4.    AGREEMENT: This Agreement, including the “Standard Terms and Conditions” set forth in Exhibit A and any Additional
Services Exhibits attached hereto contains the entire understanding and supersedes all prior understandings among the parties relating to the subject matter herein and the subject matter of any Additional Services Exhibit attached hereto, and this
Agreement cannot be changed except in a writing executed by both parties. The Agreement may be signed in counterparts and signed or transmitted electronically or manually. 

The parties shall indicate their acceptance of this entire Agreement by signing in the spaces provided for below. 

ACCEPTED AND AGREED: 
  

									
		 	SERVICE PROVIDER	 	SSAN or EIN for 1099: ###-##-####
		 		 		 		 	Cell Phone #: 571-432-7376
	        	 	Sign:	 	 /s/ Devin Emery
	 	                            	 	Email Address: devinmccueemery@gmail.com
		 		 	 Devin Emery
	 		 	
			
		 	CURIOSITY INC.	 	
					
		 	By:	 	 /s/ Tia Cudahy
	 		 	
		 		 	 Tia Cudahy
	 		 	
		 		 	 Chief Operating Officer
	 		 	

 EXHIBIT A 

STANDARD TERMS AND CONDITIONS 

 

 1.    WORK FOR HIRE/ASSIGNMENT OF RIGHTS: In consideration of the compensation set
forth herein, any and all material of whatever kind or nature, at any time heretofore or hereafter written, composed, created, designed, developed, added, submitted, furnished or interpolated by Service Provider pursuant to this Agreement
(including, without limitation, all ideas, concepts, suggestions, source code, tooling, programs and data created for CS or otherwise created for this agreement, literary material and other material, whether in writing or not in writing, and in
whatever stage of completion), and all of the results and proceeds of Service Provider’s Services at any time rendered or to be rendered under this Agreement (all such material and all such results and proceeds being referred to collectively as
the “Results and Proceeds”) shall be deemed “works-made-for-hire” for CS within the meaning of the United States copyright law, with CS being the
sole author and owner of all rights thereof, including, but not limited to, all copyrights and all extensions and renewals of copyrights. Service Provider acknowledges that this Agreement represents a complete
buy-out by CS from Service Provider with respect to all rights in Service Provider’s Services, any Additional Services and all Results and Proceeds, unless otherwise expressly enumerated in any subsequent
Additional Services Exhibit. As a buy-out, Service Provider shall have no rights of any type or nature whatsoever in or to the Results and Proceeds, nor shall Service Provider be entitled to any royalty,
commission or other payment with respect to CS’s exploitation of the Results and Proceeds other than as otherwise set forth in any applicable Additional Services Exhibit. In the event the Results and Proceeds are not found to be works-made-for-hire or, if for any reason, any Results and Proceeds can not be owned as a buy-out by CS without an assignment of
rights, Service Provider hereby assigns any and all copyrights, trademarks (together with all goodwill), trade secrets, patents and other rights in and to all Results and Proceeds to CS throughout the world in perpetuity together with all assignment
extensions, renewals and revivals. Service Provider hereby waives any and all so-called moral rights, or any other similar rights. 

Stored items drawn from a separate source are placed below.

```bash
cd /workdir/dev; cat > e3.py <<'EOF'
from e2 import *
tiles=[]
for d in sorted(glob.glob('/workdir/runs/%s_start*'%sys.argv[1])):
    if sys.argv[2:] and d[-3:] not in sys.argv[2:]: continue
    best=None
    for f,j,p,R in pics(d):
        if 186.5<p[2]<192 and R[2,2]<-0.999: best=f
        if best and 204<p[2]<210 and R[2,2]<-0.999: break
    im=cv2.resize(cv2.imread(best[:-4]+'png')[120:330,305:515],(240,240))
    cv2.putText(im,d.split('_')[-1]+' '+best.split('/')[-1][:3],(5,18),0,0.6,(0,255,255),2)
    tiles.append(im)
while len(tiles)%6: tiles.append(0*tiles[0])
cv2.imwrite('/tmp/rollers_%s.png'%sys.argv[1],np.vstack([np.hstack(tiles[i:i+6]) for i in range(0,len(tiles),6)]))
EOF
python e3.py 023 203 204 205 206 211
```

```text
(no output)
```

2.    WARRANTIES: Service Provider represents and warrants to CS that (a) Service Provider is fully authorized to enter into
and perform its obligations under this Agreement, and (b) the Services rendered shall be in compliance with all applicable laws, rules and regulations, and (c) none of the Results and Proceeds, any materials included therein or component
thereof, or the possession or exploitation thereof by CS or by any end user, in any manner throughout the world in perpetuity will violate any law or right of any kind or give rise to any actionable liability, or infringe on any rights of any third
party, including, but not limited to, copyright, patent, trademark, unfair competition, or contract rights, or contain unlicensed confidential or proprietary material. 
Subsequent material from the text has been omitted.